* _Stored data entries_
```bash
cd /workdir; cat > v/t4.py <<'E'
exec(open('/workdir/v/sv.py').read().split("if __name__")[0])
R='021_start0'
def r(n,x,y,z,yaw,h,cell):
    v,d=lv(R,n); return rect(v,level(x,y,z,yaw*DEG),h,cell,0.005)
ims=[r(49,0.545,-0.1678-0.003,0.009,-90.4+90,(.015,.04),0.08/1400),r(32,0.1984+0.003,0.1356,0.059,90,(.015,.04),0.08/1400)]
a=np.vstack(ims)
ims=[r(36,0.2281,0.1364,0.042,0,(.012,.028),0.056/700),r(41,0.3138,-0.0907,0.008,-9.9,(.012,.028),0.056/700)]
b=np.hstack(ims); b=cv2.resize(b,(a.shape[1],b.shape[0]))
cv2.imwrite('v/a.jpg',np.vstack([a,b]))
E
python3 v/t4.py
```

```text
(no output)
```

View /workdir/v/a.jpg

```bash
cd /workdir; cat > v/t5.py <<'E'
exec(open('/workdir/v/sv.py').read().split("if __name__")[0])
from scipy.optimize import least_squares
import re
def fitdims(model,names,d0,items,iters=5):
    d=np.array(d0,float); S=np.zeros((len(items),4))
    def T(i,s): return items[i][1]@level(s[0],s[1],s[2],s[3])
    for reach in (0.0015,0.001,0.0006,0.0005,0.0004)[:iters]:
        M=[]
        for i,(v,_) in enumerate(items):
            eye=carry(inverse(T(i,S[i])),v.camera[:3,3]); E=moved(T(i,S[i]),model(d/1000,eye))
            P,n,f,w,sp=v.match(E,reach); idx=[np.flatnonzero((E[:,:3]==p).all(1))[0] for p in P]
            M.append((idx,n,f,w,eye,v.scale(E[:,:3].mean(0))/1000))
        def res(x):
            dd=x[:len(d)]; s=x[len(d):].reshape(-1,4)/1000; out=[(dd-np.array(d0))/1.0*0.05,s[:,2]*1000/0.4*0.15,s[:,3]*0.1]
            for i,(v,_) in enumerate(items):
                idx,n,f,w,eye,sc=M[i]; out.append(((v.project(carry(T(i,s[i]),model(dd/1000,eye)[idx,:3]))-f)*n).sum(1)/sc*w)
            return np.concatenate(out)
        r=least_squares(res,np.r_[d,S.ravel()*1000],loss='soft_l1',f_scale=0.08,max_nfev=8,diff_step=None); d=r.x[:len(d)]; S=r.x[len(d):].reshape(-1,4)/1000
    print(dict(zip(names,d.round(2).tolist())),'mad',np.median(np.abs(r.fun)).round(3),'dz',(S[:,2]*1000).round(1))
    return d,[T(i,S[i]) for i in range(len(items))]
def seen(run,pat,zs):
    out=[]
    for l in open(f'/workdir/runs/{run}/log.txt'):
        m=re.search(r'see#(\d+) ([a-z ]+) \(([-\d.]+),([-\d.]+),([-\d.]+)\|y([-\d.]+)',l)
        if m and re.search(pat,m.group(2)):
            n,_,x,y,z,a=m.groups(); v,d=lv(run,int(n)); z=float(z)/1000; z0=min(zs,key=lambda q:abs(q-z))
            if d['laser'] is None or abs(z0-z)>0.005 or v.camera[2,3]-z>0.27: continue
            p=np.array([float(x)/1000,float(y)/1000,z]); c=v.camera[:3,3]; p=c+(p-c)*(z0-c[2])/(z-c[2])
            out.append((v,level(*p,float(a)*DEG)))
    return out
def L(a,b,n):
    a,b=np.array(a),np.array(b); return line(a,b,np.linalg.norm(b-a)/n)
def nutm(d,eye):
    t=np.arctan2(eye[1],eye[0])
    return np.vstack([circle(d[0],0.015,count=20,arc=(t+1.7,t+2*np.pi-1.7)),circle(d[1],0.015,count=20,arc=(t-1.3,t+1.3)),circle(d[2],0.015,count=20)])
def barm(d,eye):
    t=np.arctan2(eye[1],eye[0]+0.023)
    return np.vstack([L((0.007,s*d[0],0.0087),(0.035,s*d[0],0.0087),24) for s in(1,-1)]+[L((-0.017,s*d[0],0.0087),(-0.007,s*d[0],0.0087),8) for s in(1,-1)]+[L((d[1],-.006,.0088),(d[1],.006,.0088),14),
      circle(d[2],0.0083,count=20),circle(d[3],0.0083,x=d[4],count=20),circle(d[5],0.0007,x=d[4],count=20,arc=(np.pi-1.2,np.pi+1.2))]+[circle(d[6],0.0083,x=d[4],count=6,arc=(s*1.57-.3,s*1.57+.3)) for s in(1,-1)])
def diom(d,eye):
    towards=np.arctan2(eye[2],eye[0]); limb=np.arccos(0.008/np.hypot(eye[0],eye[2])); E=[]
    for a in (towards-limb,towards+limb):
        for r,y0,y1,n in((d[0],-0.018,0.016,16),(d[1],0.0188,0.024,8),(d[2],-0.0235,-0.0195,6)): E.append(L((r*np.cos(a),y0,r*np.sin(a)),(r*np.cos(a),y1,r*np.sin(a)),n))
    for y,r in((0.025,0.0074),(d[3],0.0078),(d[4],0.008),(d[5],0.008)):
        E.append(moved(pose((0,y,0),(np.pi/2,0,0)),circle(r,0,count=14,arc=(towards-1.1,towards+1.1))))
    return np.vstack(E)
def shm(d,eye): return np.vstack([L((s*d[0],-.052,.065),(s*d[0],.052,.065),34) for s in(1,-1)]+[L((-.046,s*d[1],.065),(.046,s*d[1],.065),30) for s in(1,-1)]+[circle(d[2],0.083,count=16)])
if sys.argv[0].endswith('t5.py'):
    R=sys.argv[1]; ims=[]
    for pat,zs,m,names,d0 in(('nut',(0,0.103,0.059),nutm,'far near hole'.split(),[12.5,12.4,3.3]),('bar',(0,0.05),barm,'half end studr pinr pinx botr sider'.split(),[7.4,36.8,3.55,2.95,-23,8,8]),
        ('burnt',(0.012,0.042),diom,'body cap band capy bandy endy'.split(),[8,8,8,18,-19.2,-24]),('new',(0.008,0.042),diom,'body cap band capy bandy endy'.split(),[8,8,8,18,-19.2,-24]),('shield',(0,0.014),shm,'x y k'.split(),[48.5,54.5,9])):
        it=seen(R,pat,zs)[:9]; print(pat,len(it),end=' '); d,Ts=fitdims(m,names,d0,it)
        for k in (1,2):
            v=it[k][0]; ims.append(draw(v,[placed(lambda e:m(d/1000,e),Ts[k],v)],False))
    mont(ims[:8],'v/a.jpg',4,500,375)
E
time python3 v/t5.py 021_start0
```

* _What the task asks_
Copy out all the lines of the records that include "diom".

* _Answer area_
def diom(d,eye):
        ('burnt',(0.012,0.042),diom,'body cap band capy bandy endy'.split(),[8,8,8,18,-19.2,-24]),('new',(0.008,0.042),diom,'body cap band capy bandy endy'.split(),[8,8,8,18,-19.2,-24]),('shield',(0,0.014),shm,'x y k'.split(),[48.5,54.5,9])):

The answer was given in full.